Вопрос озвучила тетя Света:

— В смысле? А где Лиза? Ну… мать Машкина.

— Бросила она, похоже, девочку.

И тут сердце Машеньки как будто просверлили ненавистной бормашиной. Стало больно. Она не думала, что слова могут причинять боль, не понимала, как это происходит. Только вчера она плакала, слушая песенку мамонтенка в мультфильме, она жалела маленького, потерянного на льдине, чувствуя легкие уколы в области груди. А сейчас там все разрывалось, обливалось чем-то едким. Слезы мочили светлую мишкину шубку и впитывались в поролон внутри.
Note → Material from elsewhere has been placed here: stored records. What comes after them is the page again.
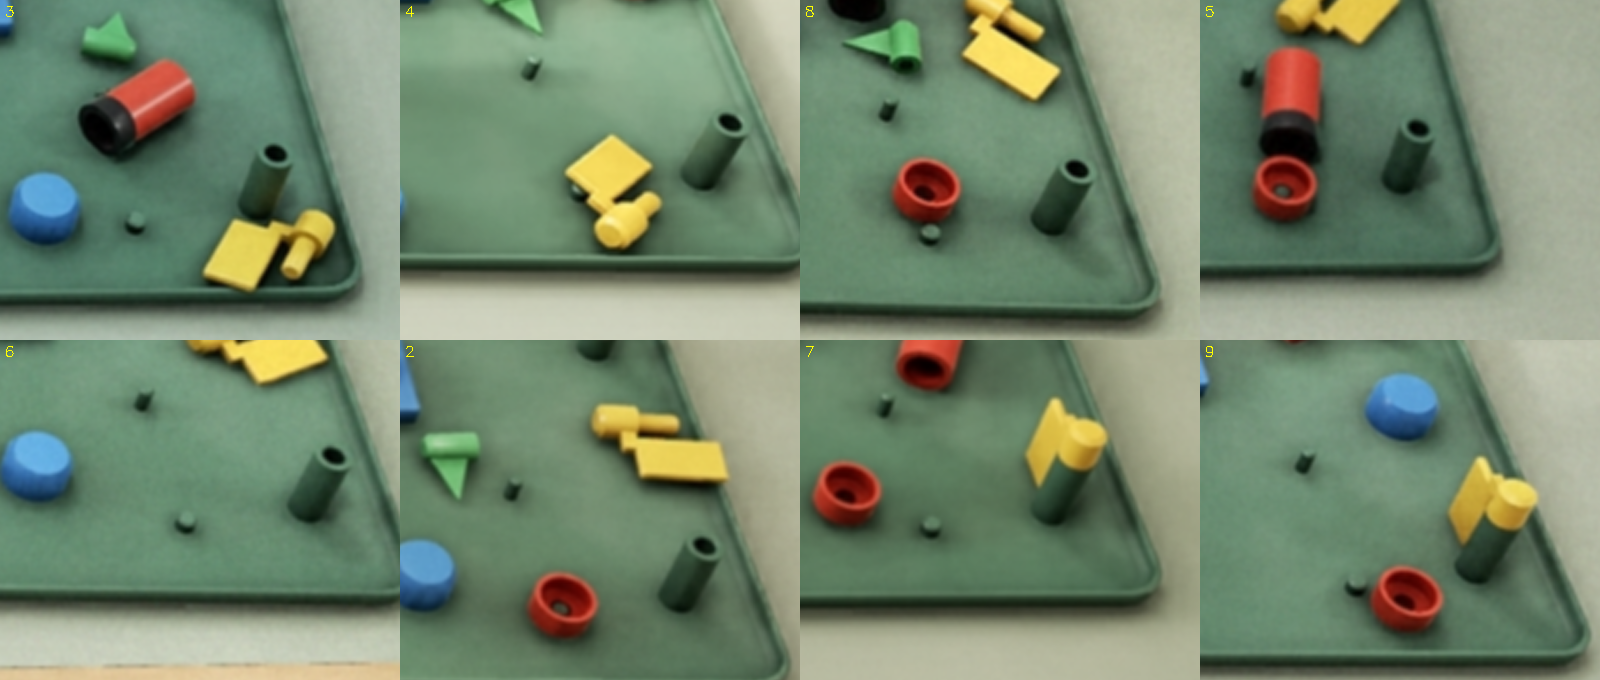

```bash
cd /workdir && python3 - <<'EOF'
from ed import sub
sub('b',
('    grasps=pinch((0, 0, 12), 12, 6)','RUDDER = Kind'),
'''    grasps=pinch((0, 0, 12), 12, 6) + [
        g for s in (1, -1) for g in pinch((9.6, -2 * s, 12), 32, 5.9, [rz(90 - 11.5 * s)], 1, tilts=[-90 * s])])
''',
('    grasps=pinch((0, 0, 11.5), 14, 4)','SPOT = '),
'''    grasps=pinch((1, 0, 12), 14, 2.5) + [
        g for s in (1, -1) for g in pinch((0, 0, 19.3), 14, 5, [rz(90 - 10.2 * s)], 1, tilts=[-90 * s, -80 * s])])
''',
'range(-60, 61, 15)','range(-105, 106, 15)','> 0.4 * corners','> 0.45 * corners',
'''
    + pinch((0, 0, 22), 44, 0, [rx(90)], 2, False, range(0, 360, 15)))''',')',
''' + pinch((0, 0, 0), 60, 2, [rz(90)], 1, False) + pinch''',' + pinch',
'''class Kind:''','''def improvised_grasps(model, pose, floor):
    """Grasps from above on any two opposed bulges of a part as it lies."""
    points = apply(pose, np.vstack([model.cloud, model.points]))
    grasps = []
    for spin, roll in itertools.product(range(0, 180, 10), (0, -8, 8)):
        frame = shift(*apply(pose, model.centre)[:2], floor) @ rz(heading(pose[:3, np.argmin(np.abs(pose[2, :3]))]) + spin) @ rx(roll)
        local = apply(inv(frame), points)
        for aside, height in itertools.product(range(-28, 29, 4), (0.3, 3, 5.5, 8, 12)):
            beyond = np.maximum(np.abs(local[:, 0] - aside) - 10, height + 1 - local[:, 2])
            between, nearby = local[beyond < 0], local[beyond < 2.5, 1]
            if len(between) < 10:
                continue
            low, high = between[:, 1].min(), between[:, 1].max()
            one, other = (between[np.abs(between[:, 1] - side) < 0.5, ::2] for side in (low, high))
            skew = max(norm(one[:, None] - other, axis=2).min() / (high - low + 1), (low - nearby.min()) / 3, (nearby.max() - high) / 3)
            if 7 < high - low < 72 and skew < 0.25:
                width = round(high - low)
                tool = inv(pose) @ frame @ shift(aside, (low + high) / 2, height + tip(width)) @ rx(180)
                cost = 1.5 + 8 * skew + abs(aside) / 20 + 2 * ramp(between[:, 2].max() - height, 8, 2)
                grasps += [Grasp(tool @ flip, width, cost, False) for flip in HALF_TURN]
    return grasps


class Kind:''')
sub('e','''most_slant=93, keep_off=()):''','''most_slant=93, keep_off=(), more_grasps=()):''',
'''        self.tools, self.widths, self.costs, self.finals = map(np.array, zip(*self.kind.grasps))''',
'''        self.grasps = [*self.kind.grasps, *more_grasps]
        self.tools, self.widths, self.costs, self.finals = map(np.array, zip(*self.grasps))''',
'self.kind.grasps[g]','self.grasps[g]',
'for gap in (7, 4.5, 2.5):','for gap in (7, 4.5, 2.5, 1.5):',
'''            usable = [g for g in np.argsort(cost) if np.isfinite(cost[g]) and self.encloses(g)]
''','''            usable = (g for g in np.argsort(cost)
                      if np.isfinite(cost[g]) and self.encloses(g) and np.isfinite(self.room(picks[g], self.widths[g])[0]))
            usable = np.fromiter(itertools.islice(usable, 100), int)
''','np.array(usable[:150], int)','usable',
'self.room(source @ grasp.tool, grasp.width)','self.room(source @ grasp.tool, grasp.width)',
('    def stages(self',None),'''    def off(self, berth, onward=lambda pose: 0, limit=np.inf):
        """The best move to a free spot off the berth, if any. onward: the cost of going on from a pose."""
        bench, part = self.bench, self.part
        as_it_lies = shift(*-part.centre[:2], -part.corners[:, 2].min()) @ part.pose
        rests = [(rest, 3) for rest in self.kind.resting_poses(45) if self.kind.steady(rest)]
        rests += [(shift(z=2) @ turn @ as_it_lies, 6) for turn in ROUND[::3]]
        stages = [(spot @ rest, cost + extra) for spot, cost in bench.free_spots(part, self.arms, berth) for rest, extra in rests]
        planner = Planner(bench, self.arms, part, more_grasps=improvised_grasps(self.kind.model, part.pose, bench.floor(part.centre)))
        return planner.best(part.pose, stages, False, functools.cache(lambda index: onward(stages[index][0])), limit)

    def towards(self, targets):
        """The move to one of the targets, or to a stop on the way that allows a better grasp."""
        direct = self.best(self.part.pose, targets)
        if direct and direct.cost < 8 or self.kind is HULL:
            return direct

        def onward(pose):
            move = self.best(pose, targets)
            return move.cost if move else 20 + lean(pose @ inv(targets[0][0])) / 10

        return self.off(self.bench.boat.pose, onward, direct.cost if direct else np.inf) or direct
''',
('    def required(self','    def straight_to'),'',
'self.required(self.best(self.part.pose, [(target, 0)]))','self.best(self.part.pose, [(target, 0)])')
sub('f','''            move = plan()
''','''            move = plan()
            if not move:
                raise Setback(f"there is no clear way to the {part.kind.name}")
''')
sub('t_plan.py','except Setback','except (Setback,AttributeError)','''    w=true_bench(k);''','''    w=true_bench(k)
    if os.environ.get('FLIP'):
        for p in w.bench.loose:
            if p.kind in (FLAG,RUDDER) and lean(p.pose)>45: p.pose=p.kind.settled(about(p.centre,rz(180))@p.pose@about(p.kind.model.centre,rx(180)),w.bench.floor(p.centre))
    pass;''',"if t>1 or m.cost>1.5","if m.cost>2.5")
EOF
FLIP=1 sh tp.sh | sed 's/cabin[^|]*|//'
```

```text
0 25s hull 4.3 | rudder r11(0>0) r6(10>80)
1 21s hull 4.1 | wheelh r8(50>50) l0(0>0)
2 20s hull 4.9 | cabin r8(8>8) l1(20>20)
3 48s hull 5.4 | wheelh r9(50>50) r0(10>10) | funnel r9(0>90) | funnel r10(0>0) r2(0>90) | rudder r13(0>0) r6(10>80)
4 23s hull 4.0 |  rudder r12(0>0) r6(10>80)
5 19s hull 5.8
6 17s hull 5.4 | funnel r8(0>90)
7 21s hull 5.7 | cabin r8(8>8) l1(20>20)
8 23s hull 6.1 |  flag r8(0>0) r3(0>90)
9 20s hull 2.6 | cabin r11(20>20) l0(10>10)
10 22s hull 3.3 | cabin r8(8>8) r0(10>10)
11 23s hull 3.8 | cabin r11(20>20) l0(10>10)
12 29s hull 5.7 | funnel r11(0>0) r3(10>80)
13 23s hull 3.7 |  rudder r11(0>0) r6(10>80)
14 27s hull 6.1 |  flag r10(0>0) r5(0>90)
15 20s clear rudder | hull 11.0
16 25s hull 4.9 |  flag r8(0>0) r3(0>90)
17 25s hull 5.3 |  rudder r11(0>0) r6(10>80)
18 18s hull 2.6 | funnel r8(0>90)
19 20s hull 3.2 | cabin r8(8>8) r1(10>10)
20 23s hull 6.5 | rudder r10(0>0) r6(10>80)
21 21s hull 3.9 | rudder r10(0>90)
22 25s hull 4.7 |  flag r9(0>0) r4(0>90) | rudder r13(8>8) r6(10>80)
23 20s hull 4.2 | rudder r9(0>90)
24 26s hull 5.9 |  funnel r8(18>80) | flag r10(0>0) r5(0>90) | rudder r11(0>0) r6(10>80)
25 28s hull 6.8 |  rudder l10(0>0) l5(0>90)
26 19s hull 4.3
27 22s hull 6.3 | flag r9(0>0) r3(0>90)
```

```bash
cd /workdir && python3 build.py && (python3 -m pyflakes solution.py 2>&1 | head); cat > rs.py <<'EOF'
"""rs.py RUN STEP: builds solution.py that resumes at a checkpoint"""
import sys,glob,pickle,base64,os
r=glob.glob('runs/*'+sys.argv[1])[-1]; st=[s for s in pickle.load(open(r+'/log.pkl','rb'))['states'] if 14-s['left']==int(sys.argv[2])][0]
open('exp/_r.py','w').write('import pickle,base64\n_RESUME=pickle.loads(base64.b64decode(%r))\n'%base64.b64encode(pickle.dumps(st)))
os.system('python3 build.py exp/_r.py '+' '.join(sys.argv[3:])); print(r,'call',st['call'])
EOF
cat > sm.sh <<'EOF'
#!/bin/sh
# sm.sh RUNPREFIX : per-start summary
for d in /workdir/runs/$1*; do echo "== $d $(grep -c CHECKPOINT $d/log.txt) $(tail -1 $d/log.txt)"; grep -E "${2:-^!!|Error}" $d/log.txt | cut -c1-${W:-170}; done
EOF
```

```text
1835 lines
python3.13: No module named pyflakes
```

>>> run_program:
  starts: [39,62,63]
Ни одна игрушка на свете не впитывала в себя столько детских слез, как этот мишка, пока его через несколько лет не отправили на помойку.

— Где моя мама? — с вызовом спросила Машенька, после того как встала на цыпочки, повернула ключ в замке и распахнула дверь.

Тетя Света прижала руку к бюсту, суровый дядя в форме и то подобрел, а низенькая женщина всплеснула руками:

— Как можно было бросить такого ангелочка?

Машенька хотела закричать, что никто ее не бросал, что мама вот-вот вернется, но слова смешались с рыданиями.

Все взрослые смотрели на нее так, как вчера она сама смотрела на мамонтенка. В ее феноменальной памяти тут же всплыли слова:

«Пусть мама услышит,

Пусть мама придёт,

Пусть мама меня непременно найдёт!

Ведь так не бывает на свете,

Чтоб были потеряны дети».

Да только она не потеряна — она брошена.

— Тетя Света, а у вас зеленка есть? — спросила она у соседки сквозь слезы.

Та машинально кивнула, а потом встрепенулась:

— А зачем тебе? Поранилась? — осмотрела девочку с ног до головы.

— Да. Я ее выпью, чтобы сердце залечить, а то здесь болит, — стукнула Машенька себя кулачком в грудь и тихонько, шмыгнув покрасневшим носом, добавила: — Так с коленками мама делала…

Тетя Света тоже расплакалась и начала причитать:

— Бедная девочка, бедная девочка…

Только от этой боли лекарства не было. Для взрослых временным обезволивающим был алкоголь, но он не лечил. А что делать маленьким деткам? Забывать… Но это невозможно для ребенка с фотографической памятью.

Тогда Машенька и узнала, что такое настоящая боль. Это когда ранят в самое сердце.